Ainda chama o que tem aqui de passado e o que tem do outro lado, de futuro, só porque ter dois presentes simultâneos, separados por um oceano, às vezes é dilacerante. O presente é a cozinha com pastilhas ciano nas paredes, os copos do time de futebol e as taças que deixamos sujas na pia. Mas o presente é também o afeto do outro lado, numa chamada de vídeo, os regalos que prepara para a viagem e as meias que só serão usadas noutro continente.
Adia as malas e esconde a despedida que agora é latente. Ter saudades daqui, enquanto ainda está, parece mais comum do que quando não está. O armário é abarrotado de pertences de muitas épocas, agora, e em vinte quatro horas estará vazio ou quase. Nada se materializa tanto em despedida do que uma mala. Mais do que os últimos jantares, taças de vinho, fotos e vídeos da paisagem que já está mais dentro de si mesma, do que na memória do celular. Mais do que as declarações de quem sabe que vai perdê-la em poucas horas, mais do que as lágrimas e abraços. Talvez por isso adie.
Quando as meias, o coador de café de pano, a máscara de hidratação, os livros que não conseguiu ler ainda — os que trouxe e voltarão e os que comprou aqui e levará — as camisas de futebol, as camisetas com homenagens à Minas Gerais, as cartas, os vestidos floridos para a estação que a espera, as havaianas estampadas, os exames médicos e as miçangas do Parque Halfeld estiverem na mala, será a despedida do presente do lado de cá.
Adia as malas porque sabe que nunca caberá tudo o que gostaria, adia porque nem tudo ela poderá levar. Adia as malas porque o outro presente que a espera, ela ainda chama de futuro e a palavra, às vezes, pode paralisar.

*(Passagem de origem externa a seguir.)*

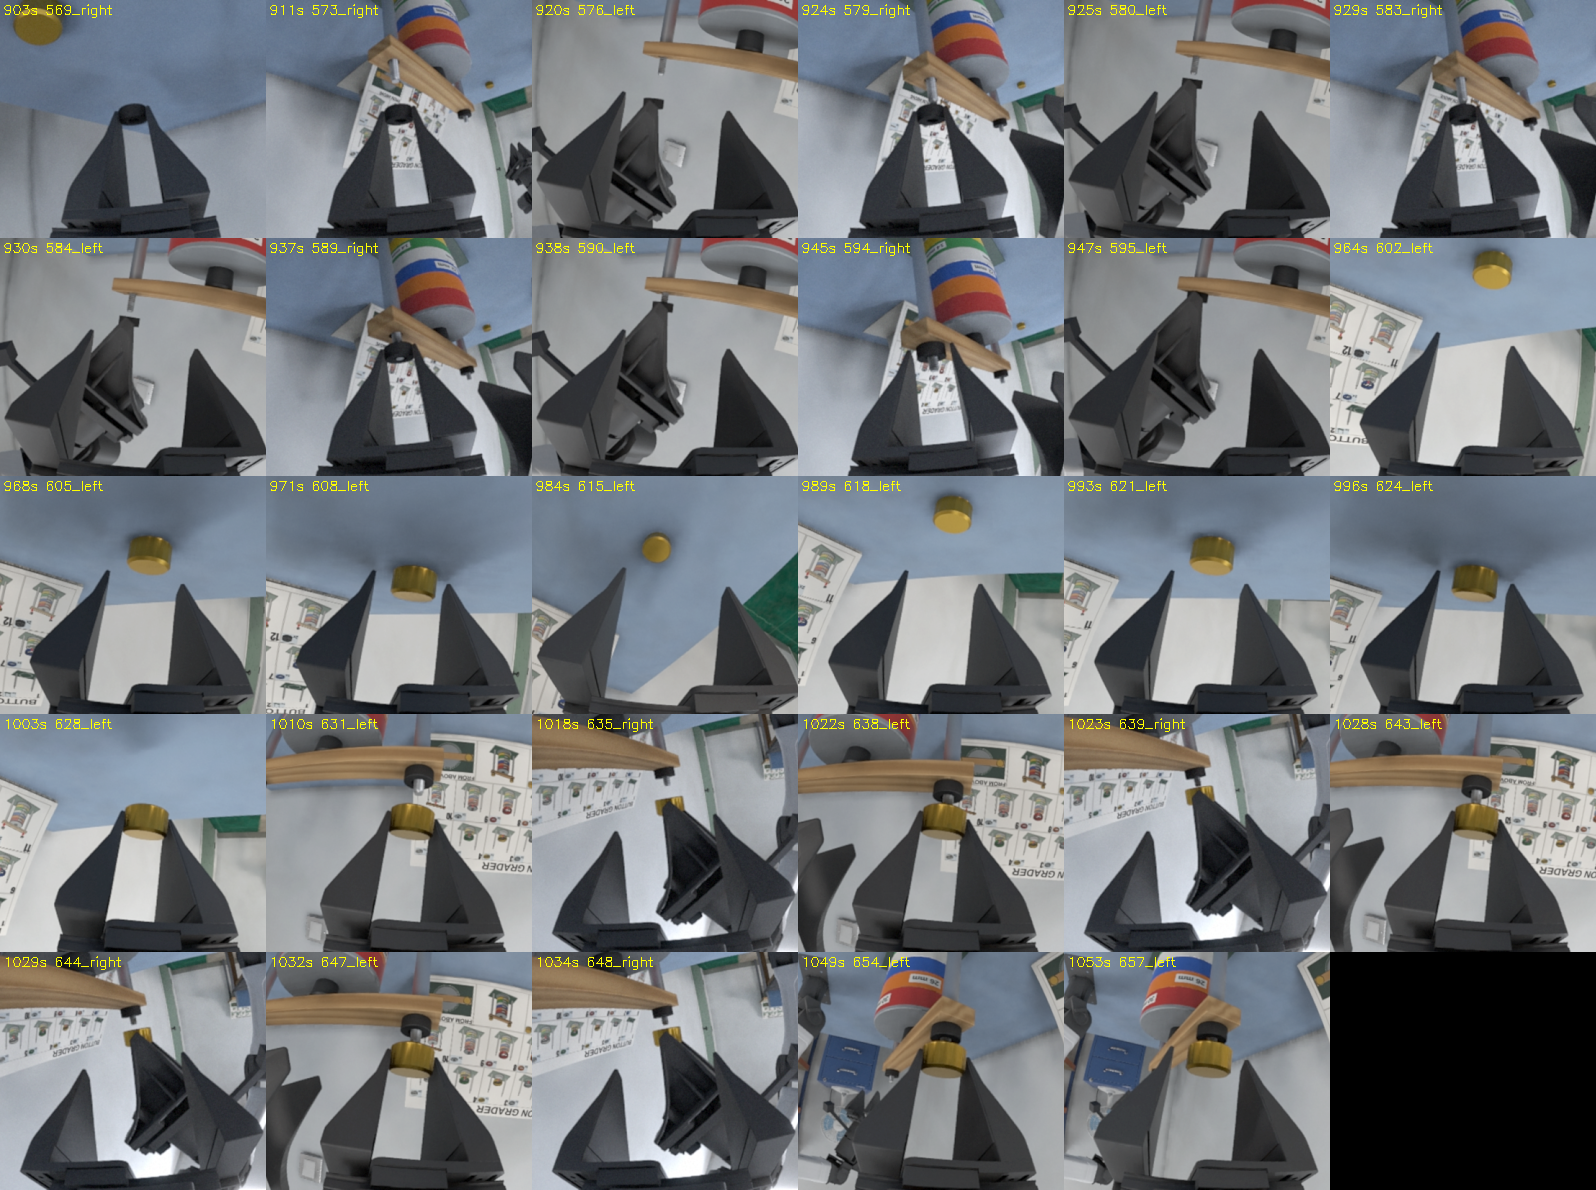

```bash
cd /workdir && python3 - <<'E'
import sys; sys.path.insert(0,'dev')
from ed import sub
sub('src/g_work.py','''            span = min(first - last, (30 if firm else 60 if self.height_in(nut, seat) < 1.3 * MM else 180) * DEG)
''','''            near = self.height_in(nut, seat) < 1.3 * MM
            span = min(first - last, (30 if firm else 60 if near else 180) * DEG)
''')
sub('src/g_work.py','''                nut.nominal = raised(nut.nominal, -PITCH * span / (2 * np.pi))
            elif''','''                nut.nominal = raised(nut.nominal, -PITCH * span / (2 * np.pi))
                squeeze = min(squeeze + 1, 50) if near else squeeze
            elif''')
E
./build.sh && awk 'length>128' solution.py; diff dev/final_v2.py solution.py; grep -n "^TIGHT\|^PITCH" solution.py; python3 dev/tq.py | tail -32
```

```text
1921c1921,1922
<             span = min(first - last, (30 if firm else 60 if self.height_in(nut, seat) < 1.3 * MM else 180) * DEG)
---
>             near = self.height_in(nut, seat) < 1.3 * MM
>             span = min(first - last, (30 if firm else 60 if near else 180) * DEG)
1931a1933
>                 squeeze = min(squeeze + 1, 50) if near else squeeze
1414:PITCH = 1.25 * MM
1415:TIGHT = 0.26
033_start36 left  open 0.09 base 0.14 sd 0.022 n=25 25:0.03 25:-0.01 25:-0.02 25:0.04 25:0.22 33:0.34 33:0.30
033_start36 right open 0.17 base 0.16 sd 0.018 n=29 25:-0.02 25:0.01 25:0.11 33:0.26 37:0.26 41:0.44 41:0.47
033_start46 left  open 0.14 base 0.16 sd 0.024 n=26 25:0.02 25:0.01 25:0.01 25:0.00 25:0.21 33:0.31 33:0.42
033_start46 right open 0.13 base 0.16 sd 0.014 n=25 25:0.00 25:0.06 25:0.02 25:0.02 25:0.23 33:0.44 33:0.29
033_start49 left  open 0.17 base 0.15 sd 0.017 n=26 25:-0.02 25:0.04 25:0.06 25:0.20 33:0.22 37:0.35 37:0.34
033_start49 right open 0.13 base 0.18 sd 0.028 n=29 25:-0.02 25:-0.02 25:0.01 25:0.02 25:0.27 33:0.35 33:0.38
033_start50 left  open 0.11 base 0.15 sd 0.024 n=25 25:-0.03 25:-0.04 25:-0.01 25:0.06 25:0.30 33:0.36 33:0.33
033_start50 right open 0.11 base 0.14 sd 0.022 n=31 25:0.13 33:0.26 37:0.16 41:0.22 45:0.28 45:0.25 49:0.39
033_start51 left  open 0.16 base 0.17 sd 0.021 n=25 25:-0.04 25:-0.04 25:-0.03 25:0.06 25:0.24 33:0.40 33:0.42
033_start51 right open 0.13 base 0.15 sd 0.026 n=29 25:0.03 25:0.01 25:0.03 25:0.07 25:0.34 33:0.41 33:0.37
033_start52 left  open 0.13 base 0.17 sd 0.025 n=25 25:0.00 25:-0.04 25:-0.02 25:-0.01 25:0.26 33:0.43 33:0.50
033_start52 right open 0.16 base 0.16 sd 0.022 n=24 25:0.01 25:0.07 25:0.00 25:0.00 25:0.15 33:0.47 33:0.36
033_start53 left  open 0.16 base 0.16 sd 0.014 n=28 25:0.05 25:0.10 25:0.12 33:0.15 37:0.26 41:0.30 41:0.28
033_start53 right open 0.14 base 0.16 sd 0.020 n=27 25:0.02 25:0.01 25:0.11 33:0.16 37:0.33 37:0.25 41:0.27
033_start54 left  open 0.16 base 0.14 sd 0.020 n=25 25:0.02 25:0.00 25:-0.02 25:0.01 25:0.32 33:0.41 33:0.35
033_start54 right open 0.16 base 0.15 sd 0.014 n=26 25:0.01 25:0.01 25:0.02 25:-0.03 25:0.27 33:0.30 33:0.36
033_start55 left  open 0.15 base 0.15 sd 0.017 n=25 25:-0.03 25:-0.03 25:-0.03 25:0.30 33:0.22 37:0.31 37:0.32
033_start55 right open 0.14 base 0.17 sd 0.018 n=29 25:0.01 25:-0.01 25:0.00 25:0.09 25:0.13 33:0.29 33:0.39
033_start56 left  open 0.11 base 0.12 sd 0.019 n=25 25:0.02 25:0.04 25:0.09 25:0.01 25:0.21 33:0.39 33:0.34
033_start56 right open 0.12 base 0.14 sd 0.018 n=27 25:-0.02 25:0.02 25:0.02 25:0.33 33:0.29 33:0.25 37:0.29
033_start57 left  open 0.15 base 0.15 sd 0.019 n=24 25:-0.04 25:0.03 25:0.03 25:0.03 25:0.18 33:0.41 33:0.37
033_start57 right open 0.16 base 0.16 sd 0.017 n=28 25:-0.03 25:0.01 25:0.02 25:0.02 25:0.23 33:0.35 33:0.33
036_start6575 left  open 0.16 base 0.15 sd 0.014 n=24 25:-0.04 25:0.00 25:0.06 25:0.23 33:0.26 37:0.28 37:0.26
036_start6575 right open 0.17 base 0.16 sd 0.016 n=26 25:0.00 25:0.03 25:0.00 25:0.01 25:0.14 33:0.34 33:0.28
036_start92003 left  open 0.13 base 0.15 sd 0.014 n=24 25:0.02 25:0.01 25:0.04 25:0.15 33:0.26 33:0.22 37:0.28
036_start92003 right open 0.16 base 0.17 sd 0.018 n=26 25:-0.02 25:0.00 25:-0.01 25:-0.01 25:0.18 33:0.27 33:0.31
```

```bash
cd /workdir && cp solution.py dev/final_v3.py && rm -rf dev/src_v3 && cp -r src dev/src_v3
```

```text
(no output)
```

Assiste a um filme enquanto balança a xícara que sempre encontrou aqui, cuja alça com um pequeno trincado, encaixa exatamente em cima do osso do dedo polegar, causando um desconforto inicial, mas logo se acomodando e evidenciando que só o dedo dela suporta a pequena rachadura. E a xícara é estar em casa.
Da primeira vez que atravessou o oceano não levou roupas íntimas nem escovas de dentes, chorou o trajeto quase inteiro de medo e não tinha quem segurasse a sua mão. Da segunda vez, levou calcinhas, escova de dentes e a de cabelo, chorou de saudade e não quis que ninguém segurasse a sua mão. Da terceira vez levou quase o mesmo que trouxe e só chorou porque a conexão atrasou e estava com fome e sono. Da quarta não tive notícias e na quinta vez me mandou uma mensagem quando chegou, como se tivéssemos nos despedido de uma festa e ela me tranquilizasse que estava em segurança, já em casa.
Agora não sei o que esquecerá deste lado e se precisará de alguma mão desta vez, mas suspeito que chore; acho que em todas as vezes chorou e o oceano não ficou mais largo por isso.
Atravessar o oceano sempre foi o de menos. Toda vez que arruma as
malas sabe que vai abandonar. Toda vez que arruma as
malas sabe que vai voltar para alguém e para algo que já a espera. Toda vez que arruma as malas não sabe o
que vai levar. A única certeza é a de não ir vazia e o maior esforço, agora, é a
de não ser taxada pelo excesso de bagagem.
Toda vez que embarca deixa
um pouco e leva o que antes não tinha. Quando o avião levantar o voo, sabe
que não termina. Esquecer não é mais novidade, chorar nunca foi.
O pai, a mãe e a xícara na cozinha de azulejos ciano, todos os dias, enquanto ela não está. Atravessar o oceano nunca foi o mais difícil; mas com o arrumar as malas ainda não se acostumou.